Gubernur menjelaskan, pada masa kepemimpinannya pengambilan kebijakan menjadi sesuatu yang krusial dalam membawa dampak positif bagi masyarakat. Dengan partisipasi DPKLTS, budaya tangguh dapat tertanam kuat pada diri anak cucu Jabar di masa depan.
“Kami mewariskan sebuah dokumen penting yakni cetak biru Jabar Resilience Culture Province, jadi provinsi yang memiliki budaya ketangguhan,” kata Ridwan Kamil.
Dokumen cetak biru tersebut, kata Gubernur, menjadi bukti komitmen Pemda Provinsi Jawa Barat tidak setengah-setengah dalam melestarikan lingkungan.
“Keberpihakan anggaran tidak setengah-setengah dan ketangguhan kita terhadap disrupsi kemudian kolaborasinya. Itu akan menjadi dokumen yang akan menjadi lestari,” pungkasnya.

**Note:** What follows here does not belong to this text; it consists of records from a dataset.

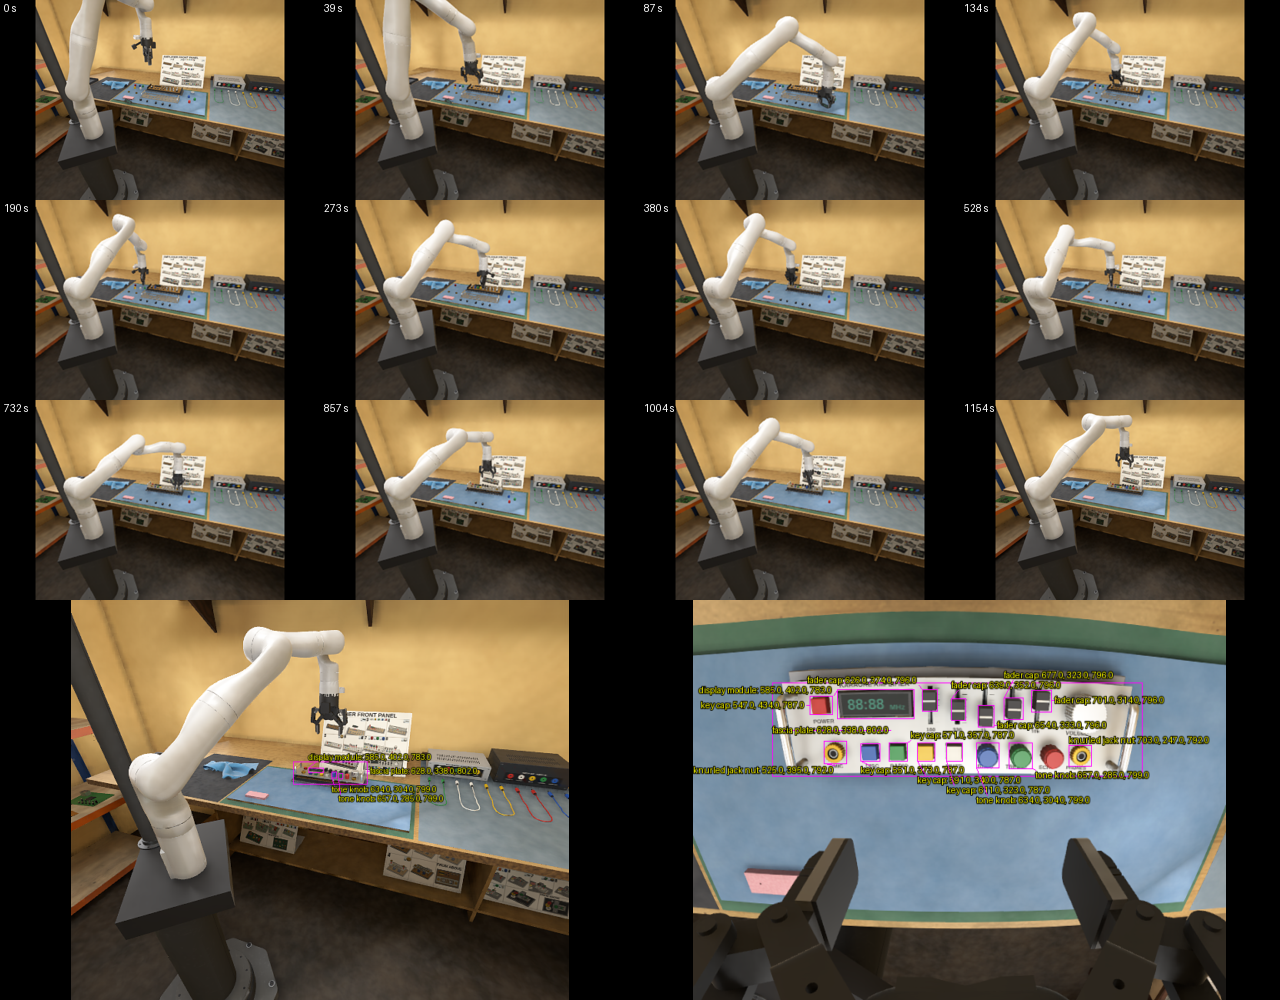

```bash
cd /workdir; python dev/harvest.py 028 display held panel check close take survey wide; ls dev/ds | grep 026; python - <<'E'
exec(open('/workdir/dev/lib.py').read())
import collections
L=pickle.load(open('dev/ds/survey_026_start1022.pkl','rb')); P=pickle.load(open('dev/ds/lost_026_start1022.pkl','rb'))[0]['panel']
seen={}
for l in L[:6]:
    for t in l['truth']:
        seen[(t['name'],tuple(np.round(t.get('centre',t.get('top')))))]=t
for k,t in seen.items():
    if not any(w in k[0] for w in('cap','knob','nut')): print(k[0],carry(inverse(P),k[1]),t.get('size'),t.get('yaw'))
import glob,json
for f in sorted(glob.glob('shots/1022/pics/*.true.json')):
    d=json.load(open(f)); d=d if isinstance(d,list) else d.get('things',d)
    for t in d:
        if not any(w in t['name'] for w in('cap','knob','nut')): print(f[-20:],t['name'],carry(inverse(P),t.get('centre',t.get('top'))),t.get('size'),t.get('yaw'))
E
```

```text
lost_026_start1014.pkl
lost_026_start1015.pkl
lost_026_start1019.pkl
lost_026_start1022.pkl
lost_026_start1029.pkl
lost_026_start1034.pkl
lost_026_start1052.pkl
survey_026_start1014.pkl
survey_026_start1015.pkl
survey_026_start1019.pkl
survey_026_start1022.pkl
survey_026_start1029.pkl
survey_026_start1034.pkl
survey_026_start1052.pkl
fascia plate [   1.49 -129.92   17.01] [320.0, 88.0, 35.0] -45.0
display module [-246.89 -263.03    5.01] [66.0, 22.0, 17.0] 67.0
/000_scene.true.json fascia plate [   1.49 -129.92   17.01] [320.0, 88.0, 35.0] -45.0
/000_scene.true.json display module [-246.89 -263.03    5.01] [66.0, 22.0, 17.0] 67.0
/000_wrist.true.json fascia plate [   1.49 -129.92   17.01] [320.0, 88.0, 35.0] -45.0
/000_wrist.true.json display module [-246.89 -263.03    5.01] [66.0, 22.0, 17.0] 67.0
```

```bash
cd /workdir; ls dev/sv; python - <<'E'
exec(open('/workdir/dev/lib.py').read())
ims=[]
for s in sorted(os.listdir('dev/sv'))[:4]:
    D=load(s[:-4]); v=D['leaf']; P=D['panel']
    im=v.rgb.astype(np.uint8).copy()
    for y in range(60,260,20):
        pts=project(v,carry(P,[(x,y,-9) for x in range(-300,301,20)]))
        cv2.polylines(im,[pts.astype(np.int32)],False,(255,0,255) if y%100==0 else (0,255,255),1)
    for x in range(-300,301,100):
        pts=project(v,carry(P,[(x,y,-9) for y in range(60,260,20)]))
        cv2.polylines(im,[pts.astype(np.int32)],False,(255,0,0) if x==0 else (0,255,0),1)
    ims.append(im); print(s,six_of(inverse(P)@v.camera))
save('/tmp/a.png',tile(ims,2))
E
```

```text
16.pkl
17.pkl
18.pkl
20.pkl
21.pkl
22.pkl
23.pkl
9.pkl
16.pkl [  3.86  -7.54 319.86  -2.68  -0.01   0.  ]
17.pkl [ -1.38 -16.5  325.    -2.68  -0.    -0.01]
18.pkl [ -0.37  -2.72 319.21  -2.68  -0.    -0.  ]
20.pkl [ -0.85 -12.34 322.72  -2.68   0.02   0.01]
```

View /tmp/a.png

Masih dikutip dari website resmi pemprov Jabar, banjir adalah isu kebencanaan yang kerap melanda wilayah Jawa Barat (Jabar) bagian tengah ke utara dengan kondisi permukaan tanah yang lurus, sementara longsor kerap terjadi di wilayah tengah ke selatan dengan kondisi tanah yang curam.

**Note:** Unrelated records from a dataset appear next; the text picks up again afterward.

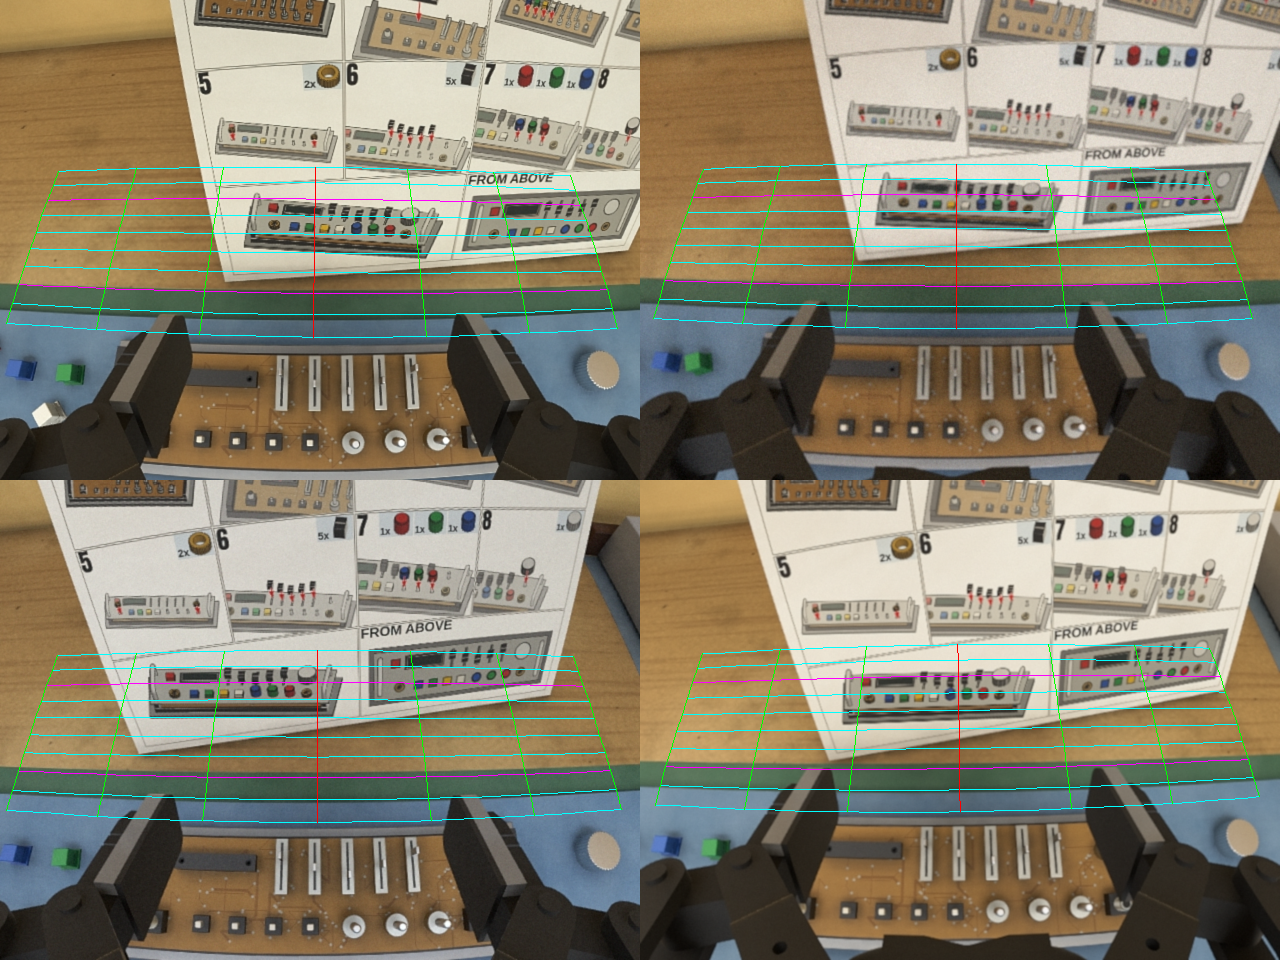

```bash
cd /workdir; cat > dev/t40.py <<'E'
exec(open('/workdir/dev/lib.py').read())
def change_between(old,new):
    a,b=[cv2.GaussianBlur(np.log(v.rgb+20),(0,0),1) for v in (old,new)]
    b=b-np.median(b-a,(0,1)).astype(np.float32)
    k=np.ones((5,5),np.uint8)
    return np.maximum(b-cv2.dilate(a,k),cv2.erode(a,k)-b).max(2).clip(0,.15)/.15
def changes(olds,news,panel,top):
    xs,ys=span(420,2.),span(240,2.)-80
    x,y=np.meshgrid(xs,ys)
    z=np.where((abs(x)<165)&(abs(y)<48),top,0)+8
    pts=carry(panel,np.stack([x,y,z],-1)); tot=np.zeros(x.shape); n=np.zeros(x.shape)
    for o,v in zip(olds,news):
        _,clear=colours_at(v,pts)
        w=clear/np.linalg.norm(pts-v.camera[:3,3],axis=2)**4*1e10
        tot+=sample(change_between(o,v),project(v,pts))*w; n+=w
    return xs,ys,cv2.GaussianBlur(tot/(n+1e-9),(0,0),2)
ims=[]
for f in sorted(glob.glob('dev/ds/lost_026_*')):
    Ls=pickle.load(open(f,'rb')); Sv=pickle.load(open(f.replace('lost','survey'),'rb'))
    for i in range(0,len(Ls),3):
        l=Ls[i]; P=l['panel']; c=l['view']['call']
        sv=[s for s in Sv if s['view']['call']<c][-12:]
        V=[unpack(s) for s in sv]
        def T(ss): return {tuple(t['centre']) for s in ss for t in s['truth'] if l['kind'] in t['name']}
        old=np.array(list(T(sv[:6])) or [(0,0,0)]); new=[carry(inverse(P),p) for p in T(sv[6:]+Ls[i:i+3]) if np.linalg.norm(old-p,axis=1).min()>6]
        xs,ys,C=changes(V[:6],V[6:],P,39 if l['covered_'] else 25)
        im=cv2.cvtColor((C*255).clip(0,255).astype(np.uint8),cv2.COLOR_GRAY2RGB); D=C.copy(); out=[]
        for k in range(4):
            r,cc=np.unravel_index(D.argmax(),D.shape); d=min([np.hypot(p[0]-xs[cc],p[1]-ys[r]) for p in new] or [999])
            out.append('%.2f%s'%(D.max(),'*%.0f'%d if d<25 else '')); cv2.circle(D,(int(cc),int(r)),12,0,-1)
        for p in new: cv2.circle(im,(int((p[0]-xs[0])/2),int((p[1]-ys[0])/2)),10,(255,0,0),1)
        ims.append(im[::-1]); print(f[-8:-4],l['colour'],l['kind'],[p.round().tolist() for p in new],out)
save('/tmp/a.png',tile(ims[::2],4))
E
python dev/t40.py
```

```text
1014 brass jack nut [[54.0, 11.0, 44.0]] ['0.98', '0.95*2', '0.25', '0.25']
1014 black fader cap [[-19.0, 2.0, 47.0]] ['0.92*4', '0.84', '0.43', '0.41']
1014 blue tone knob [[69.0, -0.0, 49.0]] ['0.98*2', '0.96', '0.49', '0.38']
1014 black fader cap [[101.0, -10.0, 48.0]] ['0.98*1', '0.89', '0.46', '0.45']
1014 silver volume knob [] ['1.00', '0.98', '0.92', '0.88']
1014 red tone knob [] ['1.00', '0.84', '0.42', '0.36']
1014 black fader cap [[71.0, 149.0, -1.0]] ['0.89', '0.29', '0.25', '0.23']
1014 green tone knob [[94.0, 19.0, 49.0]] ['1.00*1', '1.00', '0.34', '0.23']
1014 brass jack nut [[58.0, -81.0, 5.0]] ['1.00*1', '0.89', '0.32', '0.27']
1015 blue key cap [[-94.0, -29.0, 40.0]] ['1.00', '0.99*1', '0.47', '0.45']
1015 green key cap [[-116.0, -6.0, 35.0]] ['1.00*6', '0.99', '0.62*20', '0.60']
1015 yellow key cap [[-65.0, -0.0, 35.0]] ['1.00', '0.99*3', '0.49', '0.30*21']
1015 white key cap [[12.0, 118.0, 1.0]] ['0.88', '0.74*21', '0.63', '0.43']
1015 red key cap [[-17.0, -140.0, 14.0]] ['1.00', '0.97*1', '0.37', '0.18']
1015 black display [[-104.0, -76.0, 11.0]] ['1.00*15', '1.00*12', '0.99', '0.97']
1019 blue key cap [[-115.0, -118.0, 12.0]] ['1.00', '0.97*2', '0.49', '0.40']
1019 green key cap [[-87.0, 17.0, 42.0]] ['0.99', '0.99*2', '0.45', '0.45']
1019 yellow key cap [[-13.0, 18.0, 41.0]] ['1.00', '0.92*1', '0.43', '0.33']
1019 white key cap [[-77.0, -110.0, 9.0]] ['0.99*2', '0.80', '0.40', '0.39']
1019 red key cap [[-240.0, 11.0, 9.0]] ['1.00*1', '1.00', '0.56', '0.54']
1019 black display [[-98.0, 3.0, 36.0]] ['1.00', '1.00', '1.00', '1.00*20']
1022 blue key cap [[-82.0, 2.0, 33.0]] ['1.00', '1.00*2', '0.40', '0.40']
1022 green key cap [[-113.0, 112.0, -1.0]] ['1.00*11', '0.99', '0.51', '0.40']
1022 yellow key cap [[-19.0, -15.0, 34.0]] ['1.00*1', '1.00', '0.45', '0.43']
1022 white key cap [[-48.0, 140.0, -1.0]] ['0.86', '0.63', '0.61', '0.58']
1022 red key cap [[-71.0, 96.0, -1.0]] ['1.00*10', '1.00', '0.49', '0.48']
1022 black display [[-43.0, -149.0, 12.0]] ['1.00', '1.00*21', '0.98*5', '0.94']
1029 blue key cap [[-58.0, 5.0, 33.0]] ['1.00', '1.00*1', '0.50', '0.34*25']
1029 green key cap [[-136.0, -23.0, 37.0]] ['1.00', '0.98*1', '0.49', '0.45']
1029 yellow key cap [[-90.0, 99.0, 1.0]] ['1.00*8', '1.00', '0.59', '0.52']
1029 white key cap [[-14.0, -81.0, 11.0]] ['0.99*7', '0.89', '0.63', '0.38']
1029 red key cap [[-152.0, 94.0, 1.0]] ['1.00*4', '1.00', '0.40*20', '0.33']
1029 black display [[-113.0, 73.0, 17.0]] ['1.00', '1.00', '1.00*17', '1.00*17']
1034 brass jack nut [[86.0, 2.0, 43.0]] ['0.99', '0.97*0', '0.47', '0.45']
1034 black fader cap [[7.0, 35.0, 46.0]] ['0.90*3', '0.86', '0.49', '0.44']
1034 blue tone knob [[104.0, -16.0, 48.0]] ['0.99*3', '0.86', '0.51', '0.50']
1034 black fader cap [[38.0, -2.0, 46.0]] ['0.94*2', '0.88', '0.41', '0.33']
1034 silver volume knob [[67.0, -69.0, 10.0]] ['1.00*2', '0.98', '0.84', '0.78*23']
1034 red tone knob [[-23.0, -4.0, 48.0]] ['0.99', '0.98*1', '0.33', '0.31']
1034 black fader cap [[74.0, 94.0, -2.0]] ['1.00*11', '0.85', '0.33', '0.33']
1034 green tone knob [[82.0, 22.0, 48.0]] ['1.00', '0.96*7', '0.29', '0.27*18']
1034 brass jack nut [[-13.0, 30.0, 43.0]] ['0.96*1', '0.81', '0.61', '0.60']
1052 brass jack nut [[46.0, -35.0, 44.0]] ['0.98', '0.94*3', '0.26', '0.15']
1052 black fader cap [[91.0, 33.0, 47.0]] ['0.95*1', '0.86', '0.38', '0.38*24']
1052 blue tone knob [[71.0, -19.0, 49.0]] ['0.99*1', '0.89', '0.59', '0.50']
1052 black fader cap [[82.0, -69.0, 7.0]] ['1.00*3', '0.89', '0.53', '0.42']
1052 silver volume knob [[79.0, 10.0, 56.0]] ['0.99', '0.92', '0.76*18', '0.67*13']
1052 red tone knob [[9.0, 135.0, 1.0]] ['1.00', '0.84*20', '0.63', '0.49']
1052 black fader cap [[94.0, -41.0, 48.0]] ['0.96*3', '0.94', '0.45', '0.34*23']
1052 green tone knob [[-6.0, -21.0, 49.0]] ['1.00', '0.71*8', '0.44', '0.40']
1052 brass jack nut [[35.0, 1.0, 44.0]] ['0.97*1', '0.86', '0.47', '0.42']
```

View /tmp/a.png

Sebanyak 20 dari 27 kabupaten/kota di Jabar pun tergolong dalam kelas risiko bencana tinggi, empat di antaranya yakni Cianjur, Garut, Sukabumi, dan Tasikmalaya bahkan masuk dalam lima besar risiko bencana tertinggi nasional.
Untuk itu, Pemerintah Daerah (Pemda) Provinsi Jabar menekankan perlunya menyusun cetak biru provinsi tangguh bencana alias Jabar Resilience Culture Province (JRCP).
Gubernur Jabar Ridwan Kamil mengatakan, JRCP akan menjadi sebuah visi sekaligus budaya yang melekat dalam setiap instrumen di provinsi dengan jumlah penduduk terbesar se-Indonesia ini.
"Saya ingin membawa Jabar sebagai provinsi yang tangguh melalui multidimensi, maka disebutnya culture bukan program atau proyek," kata Ridwan Kamil saat jadi pembicara dalam acara Urban Motion Vol 3 dengan tema 'Resiliensi di Era Disrupsi' di Kampus ITB Kota Bandung, Jumat (17/1/2020).
Selain itu, Emil juga memaparkan bahwa Jabar mewakili Indonesia dalam Ring of Fire --negara dengan gunung berapi paling banyak di dunia dan tempat berkumpulnya lempeng-lempeng dunia. "Sehingga gempa bumi sering terjadi. Nah, Jabar mewakili itu (Ring of Fire), gunung berapinya banyak," ucap Emil.
Emil pun menyatakan bahwa rata-rata per tahun laporan kebencanaan di Jabar mencapai 1.200, atau rata-rata dalam 365 hari dalam setahun terjadi 3 kali bencana alam per hari.
Adapun enam fokus pada cetak biru JRCP ini meliputi: (1) Resilience Citizens, yaitu: menciptakan masyarakat yang sadar risiko bencana, memiliki kesiapsiagaan, tangguh dan mampu pulih segera bila terkena bencana; (2) Resilience Knowledge, yaitu Iptek kebencanaan yang andal sekaligus memadukan kearifan lokal dan nilai sosial yang ada di Jabar.
Lalu, (3) Resilience Infrastructure, yakni menciptakan infrastruktur dan sarana pembangunan yang tangguh dan sebagai alat mitigasi; (4) Resilience Institution and Policy, yaitu sebuah kerangka regulasi dan kelembagaan yang mumpuni dalam penyelenggaraan penanggulangan bencana.
Serta, (5) Resilience Ecology, yaitu membentuk daya dukung lingkungan yang baik, mampu mengurangi risiko bencana dan menjaga keberlanjutan pembangunan; dan (6) Resilience Financing berupa kemampuan pembiayaan yang tangguh dalam penyelenggaraan penanggulangan bencana untuk menjaga risiko investasi pembangunan.
"Kami tak ingin JRCP jadi dokumen saja, saya ingin anak-anak SD, SMP, SMA pun paham, termasuk masyarakat di pedesaan," tutup Emil.